Since countless accusations of misogyny and sexual misconduct broke last August, Blizzard has been working to improve its toxic culture. Jessica Martinez has now been hired to oversee the transition towards a ‘more diverse, equitable, and inclusive workplace.’

Blizzard has taken a PR battering in recent years, and rightfully so.

While the company has had no qualms about disregarding the gaming community in favour of maximum profits over the last decade, the lawsuits that continue to crop up today are a whole different kettle of fish.

As you’ll no doubt have heard by now, a two-year investigation back in August 2021 outed Blizzard for severely mismanaging and mistreating female employees. We previously covered the story in great depth.

Exposing a horrific ‘frat boy’ culture that normalised sexual harassment and gender discrimination, the leak culminated in waves of lawsuits, mass staff protests, and ultimately a complete shake-up of leadership with new executives continuing to arrive.

Since being acquired by Microsoft for a record $68bn deal in January, Blizzard President Mike Ybarra has worked to fill roles specifically focused on changing company values for the better. Two of these have now been filled.

Last month, Kristen Hines became Chief Diversity, Equity, and Inclusion Officer, and this week Blizzard has announced Jessica Martinez as its first Vice President, Head of Culture.

She is credited with 14 years of experience in ‘leading strategy, communications, operations, and employee experience’ at Disney resorts.

This widely reported development hopefully spells the end of Blizzard prioritising male employees for promotions over their female counterparts.

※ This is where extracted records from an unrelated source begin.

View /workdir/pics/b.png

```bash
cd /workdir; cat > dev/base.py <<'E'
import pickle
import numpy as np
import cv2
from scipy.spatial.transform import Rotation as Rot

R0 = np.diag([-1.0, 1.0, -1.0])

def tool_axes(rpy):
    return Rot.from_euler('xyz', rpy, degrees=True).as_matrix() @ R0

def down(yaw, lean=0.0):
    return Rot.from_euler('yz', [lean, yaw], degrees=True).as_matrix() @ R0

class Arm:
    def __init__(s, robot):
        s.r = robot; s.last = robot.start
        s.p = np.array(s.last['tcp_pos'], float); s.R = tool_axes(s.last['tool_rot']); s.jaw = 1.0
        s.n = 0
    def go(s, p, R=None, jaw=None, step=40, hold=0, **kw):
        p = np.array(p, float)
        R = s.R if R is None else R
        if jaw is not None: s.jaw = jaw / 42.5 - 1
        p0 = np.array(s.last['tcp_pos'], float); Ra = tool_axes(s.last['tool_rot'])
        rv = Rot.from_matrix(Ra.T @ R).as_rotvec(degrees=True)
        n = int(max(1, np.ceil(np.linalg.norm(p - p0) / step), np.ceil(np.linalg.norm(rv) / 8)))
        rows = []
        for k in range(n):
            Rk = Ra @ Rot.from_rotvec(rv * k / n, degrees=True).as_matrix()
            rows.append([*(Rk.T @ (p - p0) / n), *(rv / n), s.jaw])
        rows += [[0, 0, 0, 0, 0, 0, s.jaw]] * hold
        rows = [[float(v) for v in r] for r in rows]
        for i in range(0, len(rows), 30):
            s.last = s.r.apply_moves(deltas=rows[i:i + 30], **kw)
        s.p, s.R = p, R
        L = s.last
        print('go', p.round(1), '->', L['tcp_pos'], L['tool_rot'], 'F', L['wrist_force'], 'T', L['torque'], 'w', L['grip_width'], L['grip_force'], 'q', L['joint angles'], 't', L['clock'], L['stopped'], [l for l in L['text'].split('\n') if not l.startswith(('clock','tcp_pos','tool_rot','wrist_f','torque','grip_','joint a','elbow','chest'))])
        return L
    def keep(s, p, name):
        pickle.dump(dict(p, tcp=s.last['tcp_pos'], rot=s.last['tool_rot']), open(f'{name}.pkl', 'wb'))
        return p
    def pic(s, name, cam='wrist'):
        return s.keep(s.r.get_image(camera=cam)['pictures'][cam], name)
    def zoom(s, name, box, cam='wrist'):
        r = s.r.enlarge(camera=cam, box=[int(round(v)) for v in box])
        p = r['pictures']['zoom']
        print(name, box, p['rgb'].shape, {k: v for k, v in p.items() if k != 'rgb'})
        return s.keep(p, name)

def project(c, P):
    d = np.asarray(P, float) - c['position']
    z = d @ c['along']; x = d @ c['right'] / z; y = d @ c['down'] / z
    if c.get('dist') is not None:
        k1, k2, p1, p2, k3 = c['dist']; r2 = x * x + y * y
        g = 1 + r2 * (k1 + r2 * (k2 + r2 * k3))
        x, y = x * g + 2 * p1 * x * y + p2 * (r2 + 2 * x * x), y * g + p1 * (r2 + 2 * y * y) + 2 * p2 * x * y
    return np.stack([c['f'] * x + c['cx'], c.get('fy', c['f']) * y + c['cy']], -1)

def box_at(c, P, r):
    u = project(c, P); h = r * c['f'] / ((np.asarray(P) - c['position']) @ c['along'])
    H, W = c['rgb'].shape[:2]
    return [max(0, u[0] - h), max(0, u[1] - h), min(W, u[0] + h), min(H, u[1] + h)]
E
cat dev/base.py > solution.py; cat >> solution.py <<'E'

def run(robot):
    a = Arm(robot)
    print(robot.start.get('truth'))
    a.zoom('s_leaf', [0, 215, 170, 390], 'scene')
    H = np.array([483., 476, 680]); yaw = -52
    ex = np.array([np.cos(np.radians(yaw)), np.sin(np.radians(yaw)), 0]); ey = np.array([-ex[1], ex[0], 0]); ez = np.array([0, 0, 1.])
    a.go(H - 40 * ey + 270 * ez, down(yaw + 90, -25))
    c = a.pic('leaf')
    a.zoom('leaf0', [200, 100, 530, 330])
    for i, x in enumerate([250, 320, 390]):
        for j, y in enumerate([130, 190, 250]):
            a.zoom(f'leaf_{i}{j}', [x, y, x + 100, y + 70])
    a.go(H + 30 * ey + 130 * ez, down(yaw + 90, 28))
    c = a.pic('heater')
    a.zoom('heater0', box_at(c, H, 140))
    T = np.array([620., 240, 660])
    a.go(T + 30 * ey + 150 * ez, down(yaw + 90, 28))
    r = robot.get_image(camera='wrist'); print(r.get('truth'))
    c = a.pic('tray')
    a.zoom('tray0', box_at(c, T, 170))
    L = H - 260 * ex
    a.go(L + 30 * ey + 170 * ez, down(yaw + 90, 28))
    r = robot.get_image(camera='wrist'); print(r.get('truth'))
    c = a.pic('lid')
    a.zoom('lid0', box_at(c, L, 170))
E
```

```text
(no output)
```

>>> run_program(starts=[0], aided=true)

Beyond just internal ramifications, though, it provides us with a glimmer of hope that systematic discrimination within the wider industry can start to be chipped away at too. It’s massively encouraging to see that more women than ever before are entering traditionally male-dominated industries.

Martinez will no doubt ensure that equitable values begin to prosper throughout Blizzard. The company describes her responsibilities as ‘growing and implementing culture strategy, ensuring team alignment across all teams, and revamping learning and talent development programs.’

Essentially, she will be pushing to ensure that inclusive values are known throughout the company, and that they’re reflected in day-to-day operations going forward.

In a company statement, Martinez added, ‘Making the values of our connections show up in what we do is how we bring humanity back to business.’

Having ticked off two major positions within Blizzard, Ybarra is now on the lookout for organisational leaders in human resources to ‘build trust, empower our teams, and help foster a safe, positive work environment for everyone.’

Given the scale of change at play here, there may yet be a chance for Blizzard to salvage its reputation – so long as it doesn’t compromise on this positive vision.

As for winning gamers over with better quality products, that’s down to Microsoft to fix.